The legislation has become a priority for the White House, which is concerned that steep payment cuts could prevent patients from seeing the doctors of their choice.
The White House issued an official statement of administration policy that supports the House effort. "A cut of this magnitude could reduce access to physicians for Medicare beneficiaries throughout the country," according to the statement, which was issued Wednesday.

Even so, action in the Senate is unclear. Senators rejected a similar bill (S 1776) in October, voting down a procedural motion, 47–53. Majority Leader Harry Reid, D-Nev., has promised to bring the physician payment bill back up after the Senate finishes work on a health care overhaul, which could mean sometime in 2010.

Although the House bill's language will not technically become part of the health care overhaul (HR 3962) that passed Nov. 7, it is a critical part of the broader health care picture.

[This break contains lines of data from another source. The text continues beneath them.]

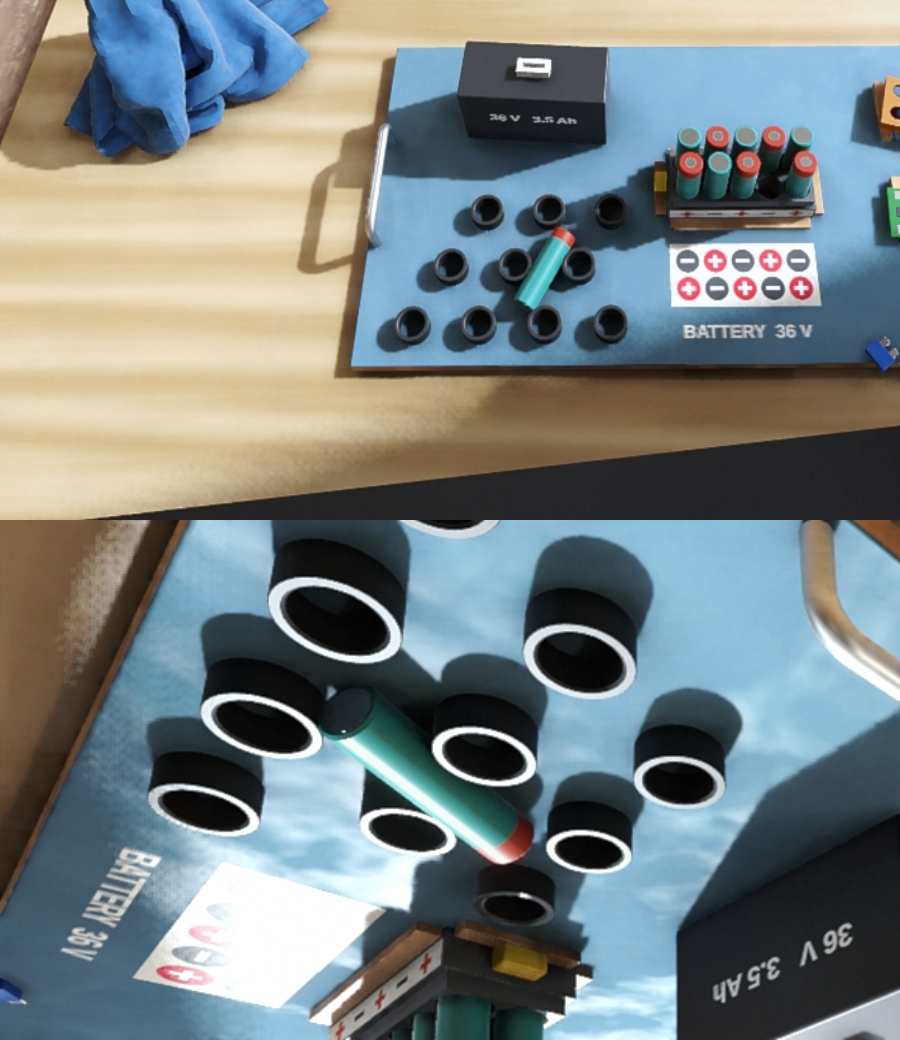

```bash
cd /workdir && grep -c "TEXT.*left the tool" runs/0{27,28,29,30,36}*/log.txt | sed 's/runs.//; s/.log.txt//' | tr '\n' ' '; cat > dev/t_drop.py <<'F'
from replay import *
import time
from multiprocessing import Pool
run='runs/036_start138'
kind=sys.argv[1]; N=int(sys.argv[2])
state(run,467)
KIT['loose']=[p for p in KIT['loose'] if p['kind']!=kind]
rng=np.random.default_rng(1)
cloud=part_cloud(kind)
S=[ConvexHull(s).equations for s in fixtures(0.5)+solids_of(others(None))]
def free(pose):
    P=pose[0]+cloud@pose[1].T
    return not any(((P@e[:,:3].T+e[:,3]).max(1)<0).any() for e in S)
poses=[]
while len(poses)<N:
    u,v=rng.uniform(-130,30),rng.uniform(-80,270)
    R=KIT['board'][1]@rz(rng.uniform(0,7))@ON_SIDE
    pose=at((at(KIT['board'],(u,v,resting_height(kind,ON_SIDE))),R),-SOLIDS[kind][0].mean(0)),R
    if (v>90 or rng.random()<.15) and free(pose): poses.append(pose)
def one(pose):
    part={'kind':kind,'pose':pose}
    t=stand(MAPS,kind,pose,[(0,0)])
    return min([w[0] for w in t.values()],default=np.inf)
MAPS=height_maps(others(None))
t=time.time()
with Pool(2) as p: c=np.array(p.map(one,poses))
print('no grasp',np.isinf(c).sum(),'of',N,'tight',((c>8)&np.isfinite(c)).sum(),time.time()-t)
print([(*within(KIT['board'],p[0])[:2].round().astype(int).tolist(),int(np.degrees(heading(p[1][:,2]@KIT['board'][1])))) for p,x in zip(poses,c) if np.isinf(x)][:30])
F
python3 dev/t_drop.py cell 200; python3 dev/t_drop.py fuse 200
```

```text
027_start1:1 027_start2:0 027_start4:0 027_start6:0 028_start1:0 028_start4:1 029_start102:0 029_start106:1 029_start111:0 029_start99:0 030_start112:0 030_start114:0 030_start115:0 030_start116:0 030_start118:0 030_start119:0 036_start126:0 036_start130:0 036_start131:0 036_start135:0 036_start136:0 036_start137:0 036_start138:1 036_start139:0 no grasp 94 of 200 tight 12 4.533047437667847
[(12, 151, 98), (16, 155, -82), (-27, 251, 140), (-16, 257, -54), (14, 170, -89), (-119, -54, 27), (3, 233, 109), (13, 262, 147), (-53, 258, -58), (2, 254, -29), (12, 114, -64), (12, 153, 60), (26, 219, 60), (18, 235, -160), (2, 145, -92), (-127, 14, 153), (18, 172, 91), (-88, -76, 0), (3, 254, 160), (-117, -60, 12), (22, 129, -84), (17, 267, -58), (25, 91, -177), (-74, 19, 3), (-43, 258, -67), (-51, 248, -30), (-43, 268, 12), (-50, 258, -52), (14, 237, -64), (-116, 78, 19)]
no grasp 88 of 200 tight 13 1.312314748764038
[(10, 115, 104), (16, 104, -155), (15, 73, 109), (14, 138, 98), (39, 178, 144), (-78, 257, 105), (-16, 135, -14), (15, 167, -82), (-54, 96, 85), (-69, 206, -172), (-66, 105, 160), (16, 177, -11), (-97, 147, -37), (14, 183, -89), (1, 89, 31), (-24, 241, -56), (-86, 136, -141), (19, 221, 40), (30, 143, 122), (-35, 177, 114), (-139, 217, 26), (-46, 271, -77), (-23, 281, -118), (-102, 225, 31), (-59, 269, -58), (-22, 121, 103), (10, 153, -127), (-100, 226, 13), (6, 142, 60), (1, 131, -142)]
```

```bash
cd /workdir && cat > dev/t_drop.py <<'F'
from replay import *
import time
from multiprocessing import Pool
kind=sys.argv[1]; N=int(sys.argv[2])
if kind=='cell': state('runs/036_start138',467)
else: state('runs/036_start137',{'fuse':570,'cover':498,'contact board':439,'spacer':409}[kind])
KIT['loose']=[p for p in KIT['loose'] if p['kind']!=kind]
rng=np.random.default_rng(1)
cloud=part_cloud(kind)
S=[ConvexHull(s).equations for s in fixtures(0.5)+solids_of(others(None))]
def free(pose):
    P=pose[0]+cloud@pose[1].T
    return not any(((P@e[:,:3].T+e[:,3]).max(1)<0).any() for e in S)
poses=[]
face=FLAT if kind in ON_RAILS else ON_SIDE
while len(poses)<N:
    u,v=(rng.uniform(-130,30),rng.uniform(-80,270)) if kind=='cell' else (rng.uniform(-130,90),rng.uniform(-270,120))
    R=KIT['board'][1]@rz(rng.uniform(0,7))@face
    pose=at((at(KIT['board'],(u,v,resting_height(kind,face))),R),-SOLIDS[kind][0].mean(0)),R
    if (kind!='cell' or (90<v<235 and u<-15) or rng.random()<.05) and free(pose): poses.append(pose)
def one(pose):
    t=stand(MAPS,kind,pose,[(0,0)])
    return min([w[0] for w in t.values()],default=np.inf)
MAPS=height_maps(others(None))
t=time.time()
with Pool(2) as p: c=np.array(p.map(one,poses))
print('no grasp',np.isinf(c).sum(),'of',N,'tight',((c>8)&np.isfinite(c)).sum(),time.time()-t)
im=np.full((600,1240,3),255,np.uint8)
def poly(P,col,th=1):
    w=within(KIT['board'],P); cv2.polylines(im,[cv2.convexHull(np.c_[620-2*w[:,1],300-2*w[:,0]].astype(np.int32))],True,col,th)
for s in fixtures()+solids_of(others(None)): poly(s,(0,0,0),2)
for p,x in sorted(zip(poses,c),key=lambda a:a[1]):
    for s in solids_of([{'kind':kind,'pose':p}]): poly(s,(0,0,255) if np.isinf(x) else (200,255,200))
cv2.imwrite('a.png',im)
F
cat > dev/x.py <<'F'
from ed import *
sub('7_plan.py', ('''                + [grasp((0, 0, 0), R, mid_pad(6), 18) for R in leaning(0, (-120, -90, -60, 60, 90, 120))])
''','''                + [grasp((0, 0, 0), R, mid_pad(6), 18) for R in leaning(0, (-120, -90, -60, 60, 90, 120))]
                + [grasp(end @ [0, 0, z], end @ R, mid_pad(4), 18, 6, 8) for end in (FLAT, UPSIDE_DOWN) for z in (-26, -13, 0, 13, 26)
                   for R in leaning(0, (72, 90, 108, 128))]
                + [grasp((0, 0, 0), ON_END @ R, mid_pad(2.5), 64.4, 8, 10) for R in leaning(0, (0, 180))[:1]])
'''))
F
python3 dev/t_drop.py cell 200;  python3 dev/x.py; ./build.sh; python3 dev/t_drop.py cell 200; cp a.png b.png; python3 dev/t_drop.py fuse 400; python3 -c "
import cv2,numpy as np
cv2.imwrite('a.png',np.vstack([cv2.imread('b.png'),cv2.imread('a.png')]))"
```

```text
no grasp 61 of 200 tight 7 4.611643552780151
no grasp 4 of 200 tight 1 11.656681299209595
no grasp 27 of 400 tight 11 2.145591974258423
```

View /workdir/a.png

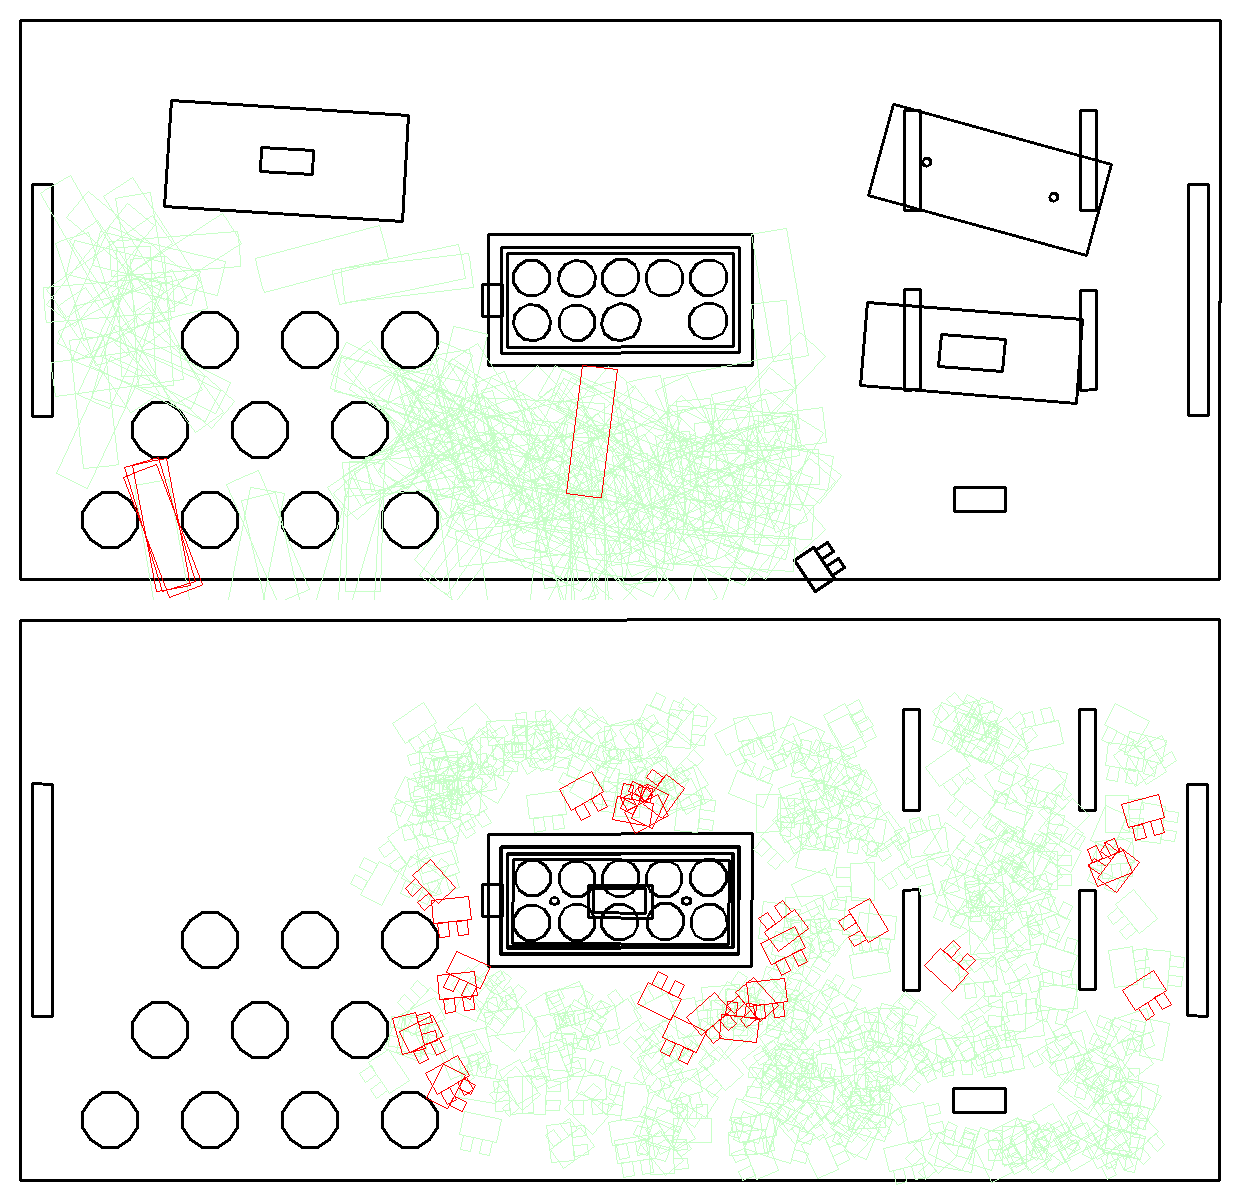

"This is not a mere problem with mere budgeting," said Democrat Henry A. Waxman of California, the chairman of the House Energy and Commerce Committee. "It's a kitchen table problem for America's seniors and for the physicians who are partners in the Medicare program."

But Republicans said the measure would only add to the nation's deficit.

"The issue here is twofold," said Minority Leader John A. Boehner of Ohio. "One is that the proposal will not fix the problems that docs have in terms of their reimbursement down the road. It is a flawed formula that is not eliminated in this proposal. Secondly, it's going to add some $250 billion worth of debt put onto the backs of our kids and grandkids."

Joe L. Barton of Texas, the ranking Republican on the Energy and Commerce panel, said the bill was "nothing more than a political payoff to the American Medical Association" for the group's support of the House health care overhaul.

According to the Congressional Budget Office, the House bill would cost $210 billion over a decade. The spending is not offset in the measure, but provisions of the fiscal 2010 budget resolution (S Con Res 13) would prevent the measure from violating pay-as-you-go rules.

The rule governing floor debate of the measure provided for the incorporation of another bill (HR 2920) upon passage. The added language would make pay-as-you-go budget policies statutory, meaning that most new spending would have to be offset. The language provides exemptions for certain policy areas, however, including legislation regarding physician payments.

Adding the language to the doctor bill was a requirement for winning the support of fiscally conservative "Blue Dog" Democrats.